Nessa postagem não a coloquei completa. Vale lembrar que foi também um dos primeiros casos de histórias interligadas, dando referência a outra que passou do mesmo mês. Realmente, na história "Palhaço de festa", também de março/ 94. os meninos não levaram presente para Mônica, só foram aprontar com ela. Com isso, há 20 anos também temos histórias de aniversários de forma contínua, ou seja, todos os anos nos respectivos meses tem histórias de aniversários dos personagens principais. Nos primeiros anos a novidade era legal, mas depois se tornou repetitivo e cansativo por ser todo ano assim.


Interessante que no final tiveram erros de cores nas roupas do Cebolinha e da Magali, aparecendo o Cebolinha de camisa amarela e a Magali de vestido vermelho. Volta e meia apareciam esses erros nos gibis da época das Edioras Abril e Globo. Legal é que quando essa história foi republicada em 'Coleção Um Tema Só nº 37 - Mônica Aniversários II', em 2003, eles mantiveram os mesmos erros das cores. Na Globo, eles preservavam as cores originais nos almanaques, deixando bem parecidas e não alteravam os erros de cores, deixando tudo o mais parecido com as originais, como tem que ser.

quinta-feira, 20 de março de 2014

Tirinha Nº 12: Chico Bento

Na época da escravidão, os fazendeiros inventavam aos escravos que tomar leite com manga fazia mal para evitar que eles consumissem leite. Hoje sabe-se que não é verdade e que essa mistura não faz mal.

Baseado nisso, o Zé Lelé ainda acredita nesse mito ao tomar leite na casa do Chico Bento em uma ótima tirinha de trocadilho que mostro nessa postagem.
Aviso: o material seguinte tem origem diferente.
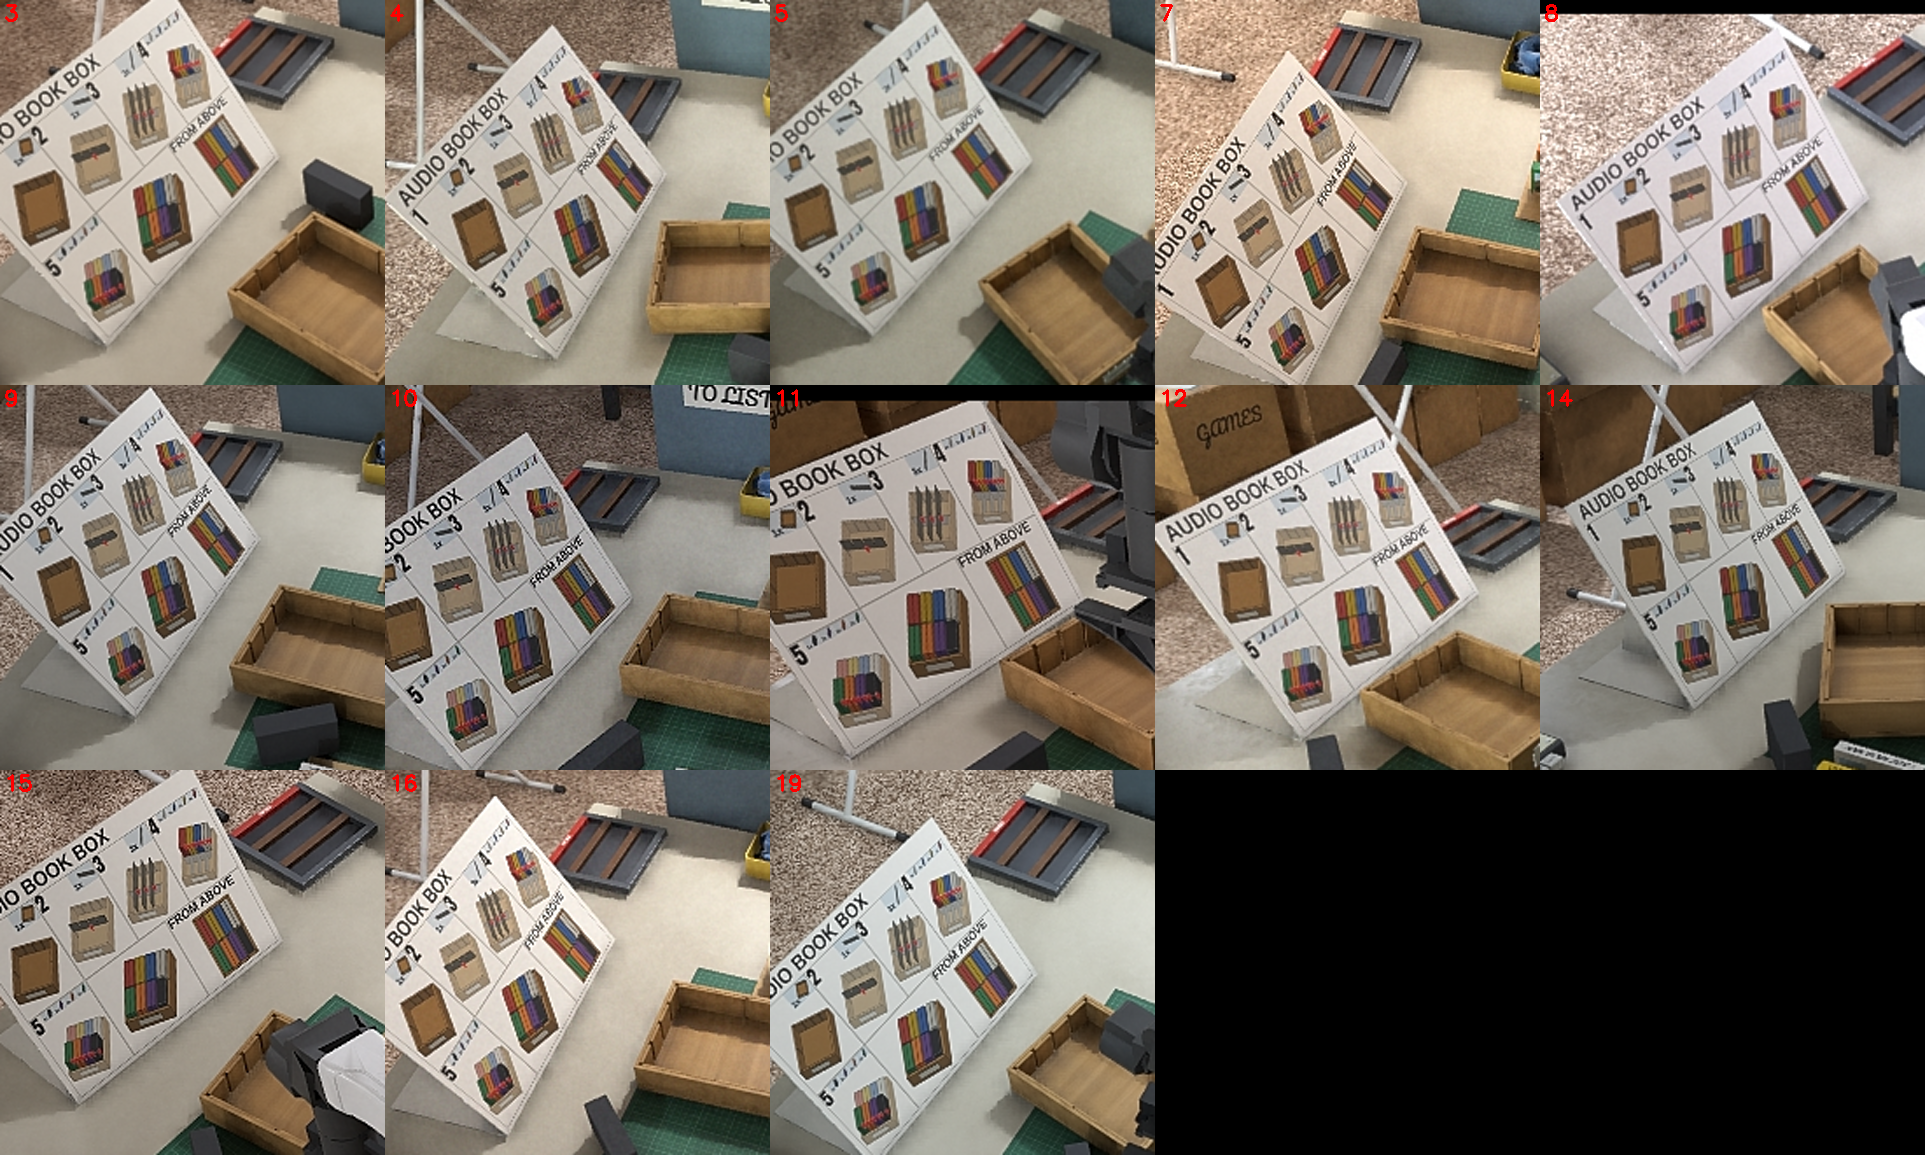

Tirinha foi publicada originalmente em 'Chico Bento nº 150' (Ed. Globo, 1992).


segunda-feira, 17 de março de 2014

Cascão: HQ "Cascãobá, o marujo"

A história que eu mostro é uma grande aventura com o Cascão encarnando um marujo, cheia de reviravoltas, baseada nos contos do "Simbad, o Marujo". Tem 13 páginas e foi publicada  em 'Cascão nº 56' (Ed. Globo, 1989).

Capa de 'Cascão nº 56' (Ed. Globo, 1989)

Passada em Bagdá, ela começa um narrador apresentando o ambiente de um convés de tripulação de marujos e um deles carrega um barril para o navio sem saber que tinha alguém dormindo lá dentro. Era Cascãobá, que, quando acorda, vê que estava em alto-mar e fica desesperado. 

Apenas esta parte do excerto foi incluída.